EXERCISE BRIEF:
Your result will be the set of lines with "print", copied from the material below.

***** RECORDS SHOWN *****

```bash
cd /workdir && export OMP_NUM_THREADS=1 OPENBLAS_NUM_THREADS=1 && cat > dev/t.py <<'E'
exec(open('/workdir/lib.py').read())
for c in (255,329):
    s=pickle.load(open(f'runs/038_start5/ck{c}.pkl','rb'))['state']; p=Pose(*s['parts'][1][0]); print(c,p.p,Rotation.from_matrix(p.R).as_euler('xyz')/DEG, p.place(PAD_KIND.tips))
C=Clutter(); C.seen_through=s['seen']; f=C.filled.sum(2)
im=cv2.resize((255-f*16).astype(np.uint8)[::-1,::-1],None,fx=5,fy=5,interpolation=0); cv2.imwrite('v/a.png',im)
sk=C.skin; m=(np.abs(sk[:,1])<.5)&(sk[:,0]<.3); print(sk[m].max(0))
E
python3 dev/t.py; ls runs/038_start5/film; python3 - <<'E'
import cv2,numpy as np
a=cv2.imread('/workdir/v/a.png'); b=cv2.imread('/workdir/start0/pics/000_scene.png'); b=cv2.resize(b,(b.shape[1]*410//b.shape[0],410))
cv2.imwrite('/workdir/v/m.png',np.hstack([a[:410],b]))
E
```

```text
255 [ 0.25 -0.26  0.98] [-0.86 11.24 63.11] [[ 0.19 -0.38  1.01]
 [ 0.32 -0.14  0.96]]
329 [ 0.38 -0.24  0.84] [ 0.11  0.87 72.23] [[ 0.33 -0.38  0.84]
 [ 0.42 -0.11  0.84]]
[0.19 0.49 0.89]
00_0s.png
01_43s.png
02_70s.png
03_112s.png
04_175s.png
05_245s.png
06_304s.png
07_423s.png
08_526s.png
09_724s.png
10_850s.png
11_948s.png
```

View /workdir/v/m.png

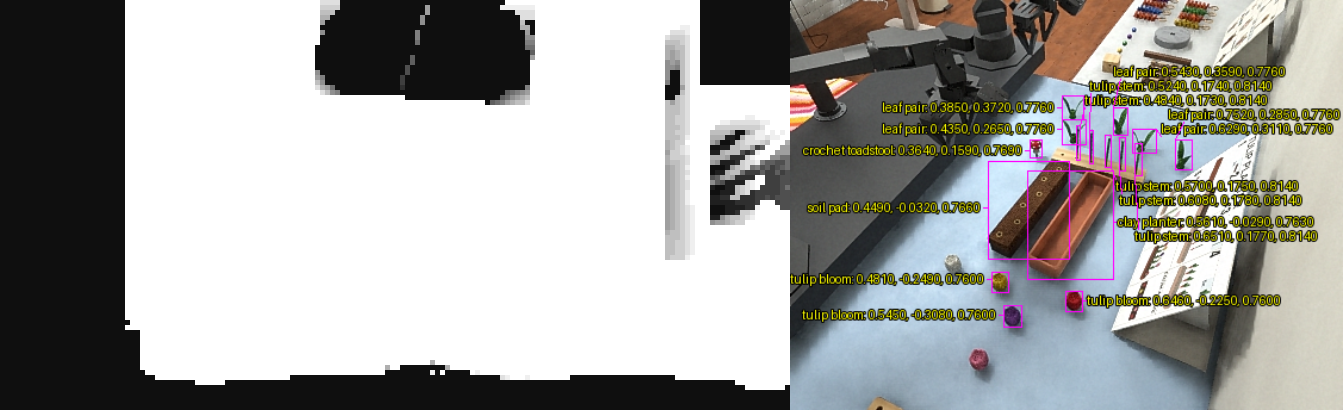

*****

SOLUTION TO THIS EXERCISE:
    s=pickle.load(open(f'runs/038_start5/ck{c}.pkl','rb'))['state']; p=Pose(*s['parts'][1][0]); print(c,p.p,Rotation.from_matrix(p.R).as_euler('xyz')/DEG, p.place(PAD_KIND.tips))
sk=C.skin; m=(np.abs(sk[:,1])<.5)&(sk[:,0]<.3); print(sk[m].max(0))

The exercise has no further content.